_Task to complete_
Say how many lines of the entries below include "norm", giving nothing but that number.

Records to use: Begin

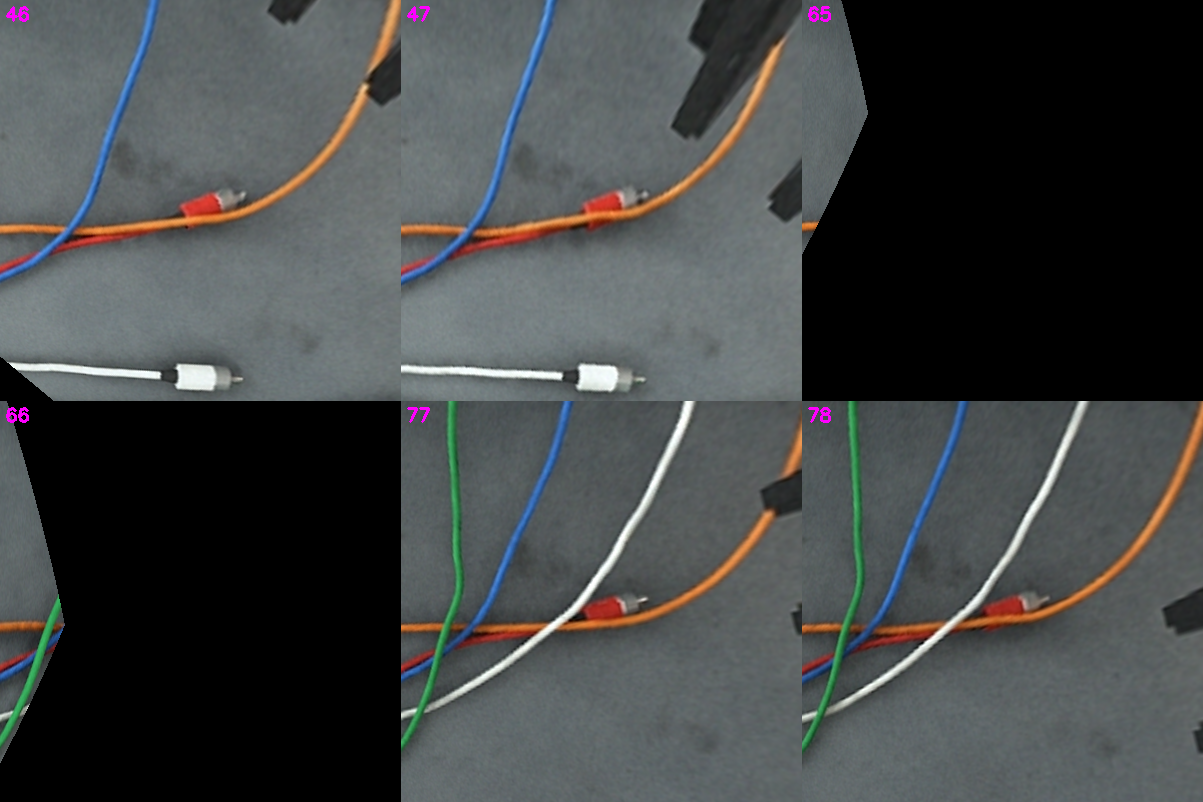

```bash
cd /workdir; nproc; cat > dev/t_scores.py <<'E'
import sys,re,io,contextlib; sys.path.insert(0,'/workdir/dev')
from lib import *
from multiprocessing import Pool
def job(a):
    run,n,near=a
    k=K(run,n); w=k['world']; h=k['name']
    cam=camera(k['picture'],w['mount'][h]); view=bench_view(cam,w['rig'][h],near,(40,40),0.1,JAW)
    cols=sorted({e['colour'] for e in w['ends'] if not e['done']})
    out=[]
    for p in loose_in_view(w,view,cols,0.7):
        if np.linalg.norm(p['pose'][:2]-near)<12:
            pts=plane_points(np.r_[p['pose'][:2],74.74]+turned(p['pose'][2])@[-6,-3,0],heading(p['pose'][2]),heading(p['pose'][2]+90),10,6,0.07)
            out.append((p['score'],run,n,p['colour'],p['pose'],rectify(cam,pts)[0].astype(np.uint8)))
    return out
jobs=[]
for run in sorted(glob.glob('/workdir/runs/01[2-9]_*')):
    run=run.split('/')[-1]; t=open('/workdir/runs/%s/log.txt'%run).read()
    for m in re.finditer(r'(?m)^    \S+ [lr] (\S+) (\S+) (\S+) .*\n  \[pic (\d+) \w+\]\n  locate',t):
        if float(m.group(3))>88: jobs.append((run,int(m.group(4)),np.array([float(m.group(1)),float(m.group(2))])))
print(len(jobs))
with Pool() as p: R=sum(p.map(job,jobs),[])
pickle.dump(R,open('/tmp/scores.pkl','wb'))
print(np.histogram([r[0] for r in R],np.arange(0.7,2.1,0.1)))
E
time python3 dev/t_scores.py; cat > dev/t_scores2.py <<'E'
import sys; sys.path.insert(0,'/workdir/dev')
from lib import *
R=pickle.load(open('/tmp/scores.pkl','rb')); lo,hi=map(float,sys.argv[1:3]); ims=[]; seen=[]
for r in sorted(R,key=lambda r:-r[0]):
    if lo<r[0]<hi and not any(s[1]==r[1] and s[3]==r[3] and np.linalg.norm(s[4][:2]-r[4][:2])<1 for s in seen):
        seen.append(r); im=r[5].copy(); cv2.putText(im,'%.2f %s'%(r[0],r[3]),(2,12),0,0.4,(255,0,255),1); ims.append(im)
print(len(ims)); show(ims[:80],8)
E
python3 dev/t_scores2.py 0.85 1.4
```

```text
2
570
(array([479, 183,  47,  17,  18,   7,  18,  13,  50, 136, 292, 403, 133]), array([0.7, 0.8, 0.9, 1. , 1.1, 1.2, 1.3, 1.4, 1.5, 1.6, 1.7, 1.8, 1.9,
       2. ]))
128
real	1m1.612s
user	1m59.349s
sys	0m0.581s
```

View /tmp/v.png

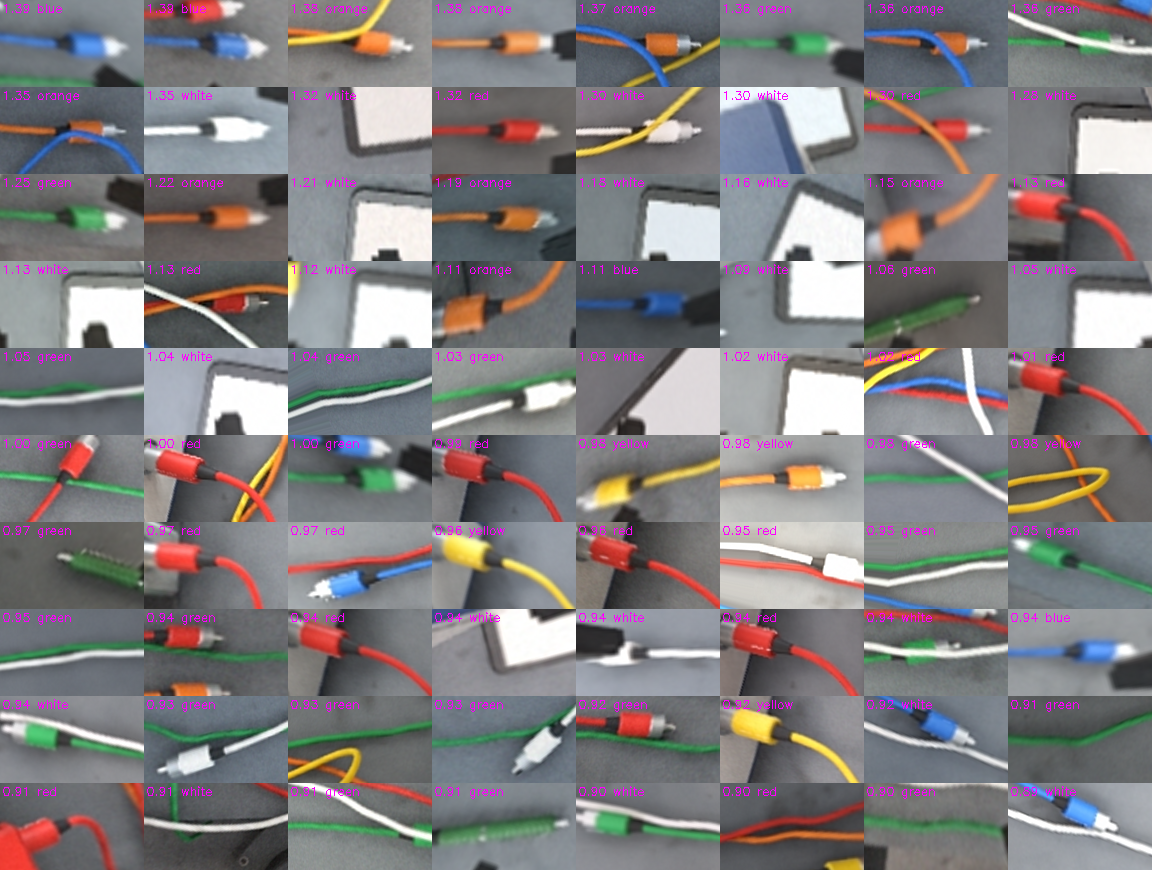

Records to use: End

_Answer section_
2